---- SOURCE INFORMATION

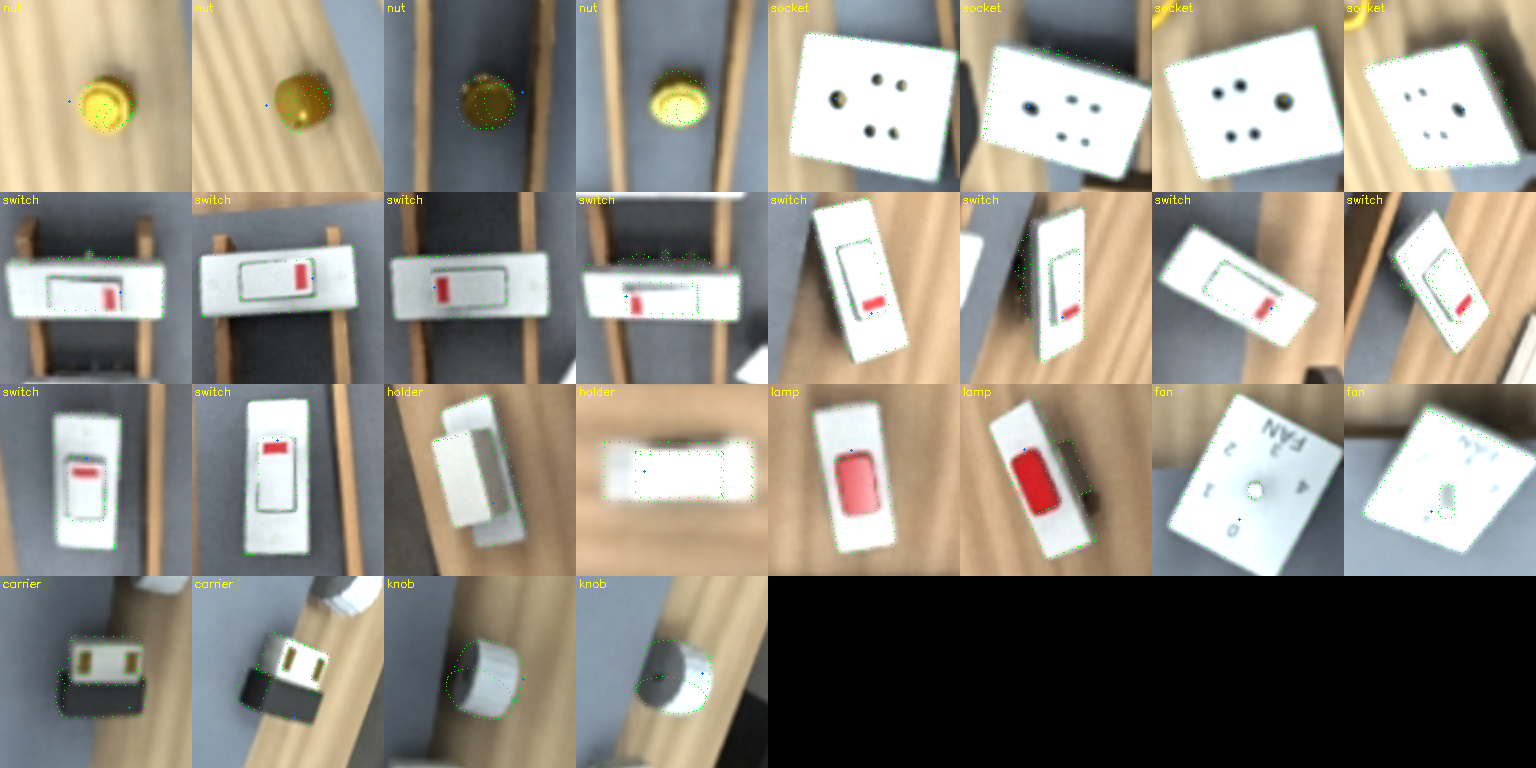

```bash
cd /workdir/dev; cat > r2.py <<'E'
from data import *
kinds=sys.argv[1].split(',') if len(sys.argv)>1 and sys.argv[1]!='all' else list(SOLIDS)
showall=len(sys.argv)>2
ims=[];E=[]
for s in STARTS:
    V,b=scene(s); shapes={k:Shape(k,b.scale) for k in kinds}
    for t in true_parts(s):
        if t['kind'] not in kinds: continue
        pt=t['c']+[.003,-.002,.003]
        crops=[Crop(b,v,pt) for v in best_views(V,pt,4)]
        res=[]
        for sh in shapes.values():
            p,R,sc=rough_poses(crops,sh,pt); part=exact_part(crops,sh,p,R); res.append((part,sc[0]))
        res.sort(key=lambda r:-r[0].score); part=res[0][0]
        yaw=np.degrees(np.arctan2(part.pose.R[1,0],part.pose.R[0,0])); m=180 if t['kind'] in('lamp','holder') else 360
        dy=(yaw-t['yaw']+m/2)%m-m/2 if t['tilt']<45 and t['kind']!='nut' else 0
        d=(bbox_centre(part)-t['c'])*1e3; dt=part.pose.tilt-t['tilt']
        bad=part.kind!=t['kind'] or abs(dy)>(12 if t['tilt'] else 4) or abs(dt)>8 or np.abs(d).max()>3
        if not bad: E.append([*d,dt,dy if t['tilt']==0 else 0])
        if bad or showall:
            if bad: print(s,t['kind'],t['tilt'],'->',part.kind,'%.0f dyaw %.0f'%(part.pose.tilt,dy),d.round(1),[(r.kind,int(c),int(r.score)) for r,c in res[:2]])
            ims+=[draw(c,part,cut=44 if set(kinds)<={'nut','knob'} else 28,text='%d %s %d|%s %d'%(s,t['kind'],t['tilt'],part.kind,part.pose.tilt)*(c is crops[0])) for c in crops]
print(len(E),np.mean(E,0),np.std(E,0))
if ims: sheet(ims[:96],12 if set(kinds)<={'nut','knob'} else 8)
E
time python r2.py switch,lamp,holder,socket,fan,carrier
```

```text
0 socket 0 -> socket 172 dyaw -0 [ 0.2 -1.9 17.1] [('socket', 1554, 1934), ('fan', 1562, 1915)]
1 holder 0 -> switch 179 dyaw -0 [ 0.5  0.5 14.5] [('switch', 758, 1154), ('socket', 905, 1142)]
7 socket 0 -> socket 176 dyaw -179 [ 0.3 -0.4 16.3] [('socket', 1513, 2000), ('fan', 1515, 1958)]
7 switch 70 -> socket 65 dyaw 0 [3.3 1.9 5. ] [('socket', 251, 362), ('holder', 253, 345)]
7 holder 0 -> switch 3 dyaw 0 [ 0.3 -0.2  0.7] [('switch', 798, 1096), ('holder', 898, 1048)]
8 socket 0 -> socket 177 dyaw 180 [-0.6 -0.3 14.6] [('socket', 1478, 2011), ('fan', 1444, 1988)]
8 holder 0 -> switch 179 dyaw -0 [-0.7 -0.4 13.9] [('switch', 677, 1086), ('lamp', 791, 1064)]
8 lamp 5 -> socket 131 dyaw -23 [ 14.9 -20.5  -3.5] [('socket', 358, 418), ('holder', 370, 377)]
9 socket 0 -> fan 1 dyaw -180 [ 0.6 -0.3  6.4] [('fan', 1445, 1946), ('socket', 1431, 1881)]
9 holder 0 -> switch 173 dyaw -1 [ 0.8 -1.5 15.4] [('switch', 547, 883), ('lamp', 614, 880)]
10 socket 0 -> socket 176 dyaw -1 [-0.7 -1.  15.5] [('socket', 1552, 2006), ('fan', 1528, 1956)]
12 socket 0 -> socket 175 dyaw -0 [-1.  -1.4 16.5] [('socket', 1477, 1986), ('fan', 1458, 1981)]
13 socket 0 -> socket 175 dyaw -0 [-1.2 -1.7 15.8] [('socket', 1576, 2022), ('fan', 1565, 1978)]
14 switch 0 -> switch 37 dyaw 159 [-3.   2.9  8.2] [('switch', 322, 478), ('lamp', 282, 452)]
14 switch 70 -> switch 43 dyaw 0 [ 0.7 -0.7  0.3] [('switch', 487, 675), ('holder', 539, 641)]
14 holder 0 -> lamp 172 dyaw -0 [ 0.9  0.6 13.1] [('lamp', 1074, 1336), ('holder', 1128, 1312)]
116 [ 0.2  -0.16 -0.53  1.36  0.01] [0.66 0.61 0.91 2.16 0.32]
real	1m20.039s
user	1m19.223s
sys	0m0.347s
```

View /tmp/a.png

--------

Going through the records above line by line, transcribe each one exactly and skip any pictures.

```bash
cd /workdir/dev; cat > r2.py <<'E'
from data import *
kinds=sys.argv[1].split(',') if len(sys.argv)>1 and sys.argv[1]!='all' else list(SOLIDS)
showall=len(sys.argv)>2
ims=[];E=[]
for s in STARTS:
    V,b=scene(s); shapes={k:Shape(k,b.scale) for k in kinds}
    for t in true_parts(s):
        if t['kind'] not in kinds: continue
        pt=t['c']+[.003,-.002,.003]
        crops=[Crop(b,v,pt) for v in best_views(V,pt,4)]
        res=[]
        for sh in shapes.values():
            p,R,sc=rough_poses(crops,sh,pt); part=exact_part(crops,sh,p,R); res.append((part,sc[0]))
        res.sort(key=lambda r:-r[0].score); part=res[0][0]
        yaw=np.degrees(np.arctan2(part.pose.R[1,0],part.pose.R[0,0])); m=180 if t['kind'] in('lamp','holder') else 360
        dy=(yaw-t['yaw']+m/2)%m-m/2 if t['tilt']<45 and t['kind']!='nut' else 0
        d=(bbox_centre(part)-t['c'])*1e3; dt=part.pose.tilt-t['tilt']
        bad=part.kind!=t['kind'] or abs(dy)>(12 if t['tilt'] else 4) or abs(dt)>8 or np.abs(d).max()>3
        if not bad: E.append([*d,dt,dy if t['tilt']==0 else 0])
        if bad or showall:
            if bad: print(s,t['kind'],t['tilt'],'->',part.kind,'%.0f dyaw %.0f'%(part.pose.tilt,dy),d.round(1),[(r.kind,int(c),int(r.score)) for r,c in res[:2]])
            ims+=[draw(c,part,cut=44 if set(kinds)<={'nut','knob'} else 28,text='%d %s %d|%s %d'%(s,t['kind'],t['tilt'],part.kind,part.pose.tilt)*(c is crops[0])) for c in crops]
print(len(E),np.mean(E,0),np.std(E,0))
if ims: sheet(ims[:96],12 if set(kinds)<={'nut','knob'} else 8)
E
time python r2.py switch,lamp,holder,socket,fan,carrier
```

```text
0 socket 0 -> socket 172 dyaw -0 [ 0.2 -1.9 17.1] [('socket', 1554, 1934), ('fan', 1562, 1915)]
1 holder 0 -> switch 179 dyaw -0 [ 0.5  0.5 14.5] [('switch', 758, 1154), ('socket', 905, 1142)]
7 socket 0 -> socket 176 dyaw -179 [ 0.3 -0.4 16.3] [('socket', 1513, 2000), ('fan', 1515, 1958)]
7 switch 70 -> socket 65 dyaw 0 [3.3 1.9 5. ] [('socket', 251, 362), ('holder', 253, 345)]
7 holder 0 -> switch 3 dyaw 0 [ 0.3 -0.2  0.7] [('switch', 798, 1096), ('holder', 898, 1048)]
8 socket 0 -> socket 177 dyaw 180 [-0.6 -0.3 14.6] [('socket', 1478, 2011), ('fan', 1444, 1988)]
8 holder 0 -> switch 179 dyaw -0 [-0.7 -0.4 13.9] [('switch', 677, 1086), ('lamp', 791, 1064)]
8 lamp 5 -> socket 131 dyaw -23 [ 14.9 -20.5  -3.5] [('socket', 358, 418), ('holder', 370, 377)]
9 socket 0 -> fan 1 dyaw -180 [ 0.6 -0.3  6.4] [('fan', 1445, 1946), ('socket', 1431, 1881)]
9 holder 0 -> switch 173 dyaw -1 [ 0.8 -1.5 15.4] [('switch', 547, 883), ('lamp', 614, 880)]
10 socket 0 -> socket 176 dyaw -1 [-0.7 -1.  15.5] [('socket', 1552, 2006), ('fan', 1528, 1956)]
12 socket 0 -> socket 175 dyaw -0 [-1.  -1.4 16.5] [('socket', 1477, 1986), ('fan', 1458, 1981)]
13 socket 0 -> socket 175 dyaw -0 [-1.2 -1.7 15.8] [('socket', 1576, 2022), ('fan', 1565, 1978)]
14 switch 0 -> switch 37 dyaw 159 [-3.   2.9  8.2] [('switch', 322, 478), ('lamp', 282, 452)]
14 switch 70 -> switch 43 dyaw 0 [ 0.7 -0.7  0.3] [('switch', 487, 675), ('holder', 539, 641)]
14 holder 0 -> lamp 172 dyaw -0 [ 0.9  0.6 13.1] [('lamp', 1074, 1336), ('holder', 1128, 1312)]
116 [ 0.2  -0.16 -0.53  1.36  0.01] [0.66 0.61 0.91 2.16 0.32]
real	1m20.039s
user	1m19.223s
sys	0m0.347s
```

View /tmp/a.png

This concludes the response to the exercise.